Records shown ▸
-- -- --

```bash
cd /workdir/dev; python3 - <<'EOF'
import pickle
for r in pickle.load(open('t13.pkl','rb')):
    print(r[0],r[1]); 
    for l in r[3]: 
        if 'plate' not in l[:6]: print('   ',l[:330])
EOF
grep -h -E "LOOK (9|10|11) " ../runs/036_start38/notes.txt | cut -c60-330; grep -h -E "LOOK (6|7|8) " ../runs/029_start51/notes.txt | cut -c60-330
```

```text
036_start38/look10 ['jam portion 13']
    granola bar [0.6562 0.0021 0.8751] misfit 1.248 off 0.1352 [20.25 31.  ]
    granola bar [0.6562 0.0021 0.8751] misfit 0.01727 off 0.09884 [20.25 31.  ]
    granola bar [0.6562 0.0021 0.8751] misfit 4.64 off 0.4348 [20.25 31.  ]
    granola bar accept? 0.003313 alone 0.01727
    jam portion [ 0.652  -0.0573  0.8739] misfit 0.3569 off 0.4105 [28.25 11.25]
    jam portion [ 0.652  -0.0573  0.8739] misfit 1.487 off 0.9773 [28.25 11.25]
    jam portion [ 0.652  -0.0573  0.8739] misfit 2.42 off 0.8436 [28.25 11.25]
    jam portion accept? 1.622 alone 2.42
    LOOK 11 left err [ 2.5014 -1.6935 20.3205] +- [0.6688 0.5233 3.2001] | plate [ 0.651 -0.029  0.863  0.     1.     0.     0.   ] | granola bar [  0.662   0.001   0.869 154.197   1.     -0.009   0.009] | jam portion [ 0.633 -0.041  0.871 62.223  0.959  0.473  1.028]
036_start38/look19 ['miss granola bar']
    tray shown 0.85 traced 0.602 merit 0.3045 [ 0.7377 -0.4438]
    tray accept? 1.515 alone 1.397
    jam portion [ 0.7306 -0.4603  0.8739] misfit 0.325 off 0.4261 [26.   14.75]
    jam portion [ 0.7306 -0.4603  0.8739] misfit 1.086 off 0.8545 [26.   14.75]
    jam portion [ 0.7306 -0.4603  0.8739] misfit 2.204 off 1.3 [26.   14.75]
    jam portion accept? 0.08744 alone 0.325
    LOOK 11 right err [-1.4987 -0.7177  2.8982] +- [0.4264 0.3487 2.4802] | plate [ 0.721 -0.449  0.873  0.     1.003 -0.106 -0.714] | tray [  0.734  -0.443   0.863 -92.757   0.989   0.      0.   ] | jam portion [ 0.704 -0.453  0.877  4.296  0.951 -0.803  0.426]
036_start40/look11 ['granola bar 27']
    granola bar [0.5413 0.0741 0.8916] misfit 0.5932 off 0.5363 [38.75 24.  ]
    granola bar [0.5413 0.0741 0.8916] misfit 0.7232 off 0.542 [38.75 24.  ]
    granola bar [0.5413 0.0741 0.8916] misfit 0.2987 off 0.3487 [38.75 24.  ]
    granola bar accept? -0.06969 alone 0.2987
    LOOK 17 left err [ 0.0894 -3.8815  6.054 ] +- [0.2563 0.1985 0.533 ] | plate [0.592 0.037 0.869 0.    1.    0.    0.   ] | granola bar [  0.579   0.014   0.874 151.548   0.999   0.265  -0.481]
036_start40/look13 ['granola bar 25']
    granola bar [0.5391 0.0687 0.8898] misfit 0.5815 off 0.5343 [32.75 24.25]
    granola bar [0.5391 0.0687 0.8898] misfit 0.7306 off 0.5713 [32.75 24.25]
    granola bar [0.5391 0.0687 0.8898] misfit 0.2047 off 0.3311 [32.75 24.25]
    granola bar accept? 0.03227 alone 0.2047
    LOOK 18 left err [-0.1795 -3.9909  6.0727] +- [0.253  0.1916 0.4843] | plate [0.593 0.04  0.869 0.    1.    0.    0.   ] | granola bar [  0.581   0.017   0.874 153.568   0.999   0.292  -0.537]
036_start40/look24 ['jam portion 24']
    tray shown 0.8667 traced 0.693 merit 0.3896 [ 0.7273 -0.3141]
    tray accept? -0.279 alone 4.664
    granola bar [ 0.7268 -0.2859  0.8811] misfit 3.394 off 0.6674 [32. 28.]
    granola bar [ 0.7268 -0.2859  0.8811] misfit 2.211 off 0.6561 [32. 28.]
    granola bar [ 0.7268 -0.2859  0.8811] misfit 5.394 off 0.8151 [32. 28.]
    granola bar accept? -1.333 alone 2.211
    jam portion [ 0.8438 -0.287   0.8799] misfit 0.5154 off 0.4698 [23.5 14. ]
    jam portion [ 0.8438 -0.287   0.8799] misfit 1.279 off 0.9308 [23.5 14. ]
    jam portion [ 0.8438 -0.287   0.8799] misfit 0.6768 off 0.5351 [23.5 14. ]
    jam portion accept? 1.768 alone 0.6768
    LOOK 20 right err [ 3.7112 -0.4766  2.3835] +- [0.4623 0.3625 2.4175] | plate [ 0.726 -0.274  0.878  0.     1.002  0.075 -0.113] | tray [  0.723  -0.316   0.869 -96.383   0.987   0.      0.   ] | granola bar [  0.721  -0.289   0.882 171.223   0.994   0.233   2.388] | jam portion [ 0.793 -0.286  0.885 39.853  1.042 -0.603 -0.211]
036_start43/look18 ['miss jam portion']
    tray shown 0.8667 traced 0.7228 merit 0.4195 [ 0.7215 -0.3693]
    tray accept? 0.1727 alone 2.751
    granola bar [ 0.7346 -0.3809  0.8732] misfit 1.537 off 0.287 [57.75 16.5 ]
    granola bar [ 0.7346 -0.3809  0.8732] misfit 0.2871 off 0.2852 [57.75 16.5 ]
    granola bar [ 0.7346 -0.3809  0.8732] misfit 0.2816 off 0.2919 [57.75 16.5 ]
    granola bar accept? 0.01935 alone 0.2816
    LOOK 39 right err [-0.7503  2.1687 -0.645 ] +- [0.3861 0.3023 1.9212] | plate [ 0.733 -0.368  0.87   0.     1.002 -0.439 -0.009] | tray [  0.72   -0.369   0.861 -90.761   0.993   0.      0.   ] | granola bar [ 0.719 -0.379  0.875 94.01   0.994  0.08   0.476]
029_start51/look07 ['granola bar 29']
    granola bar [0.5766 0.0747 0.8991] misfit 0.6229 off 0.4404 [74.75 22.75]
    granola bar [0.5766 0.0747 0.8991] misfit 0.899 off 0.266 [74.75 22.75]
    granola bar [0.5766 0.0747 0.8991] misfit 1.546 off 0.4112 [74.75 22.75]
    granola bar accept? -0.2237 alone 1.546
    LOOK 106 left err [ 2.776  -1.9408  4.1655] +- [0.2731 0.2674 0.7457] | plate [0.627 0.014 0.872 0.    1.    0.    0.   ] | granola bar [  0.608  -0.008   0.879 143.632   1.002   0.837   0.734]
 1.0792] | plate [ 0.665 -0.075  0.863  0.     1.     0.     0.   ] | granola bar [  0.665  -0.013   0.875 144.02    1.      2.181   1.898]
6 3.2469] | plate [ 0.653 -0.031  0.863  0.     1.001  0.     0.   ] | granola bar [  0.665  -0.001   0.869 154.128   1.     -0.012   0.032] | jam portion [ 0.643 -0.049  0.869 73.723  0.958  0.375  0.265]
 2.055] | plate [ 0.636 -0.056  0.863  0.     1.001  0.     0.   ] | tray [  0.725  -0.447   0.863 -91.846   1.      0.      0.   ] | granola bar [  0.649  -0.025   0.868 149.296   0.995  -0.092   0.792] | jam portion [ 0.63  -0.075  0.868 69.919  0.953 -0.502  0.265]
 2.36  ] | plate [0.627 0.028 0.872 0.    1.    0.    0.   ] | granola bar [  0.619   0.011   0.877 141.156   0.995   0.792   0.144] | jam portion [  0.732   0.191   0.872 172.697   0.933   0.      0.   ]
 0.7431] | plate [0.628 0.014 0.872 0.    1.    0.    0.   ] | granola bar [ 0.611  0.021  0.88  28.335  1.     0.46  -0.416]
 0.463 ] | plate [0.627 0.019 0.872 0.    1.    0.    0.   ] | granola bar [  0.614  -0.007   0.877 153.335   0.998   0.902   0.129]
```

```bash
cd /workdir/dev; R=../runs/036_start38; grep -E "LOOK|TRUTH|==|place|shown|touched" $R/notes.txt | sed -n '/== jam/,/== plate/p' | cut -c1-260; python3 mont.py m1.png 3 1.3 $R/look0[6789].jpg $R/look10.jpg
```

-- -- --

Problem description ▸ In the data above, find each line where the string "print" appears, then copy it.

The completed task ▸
    print(r[0],r[1]); 
        if 'plate' not in l[:6]: print('   ',l[:330])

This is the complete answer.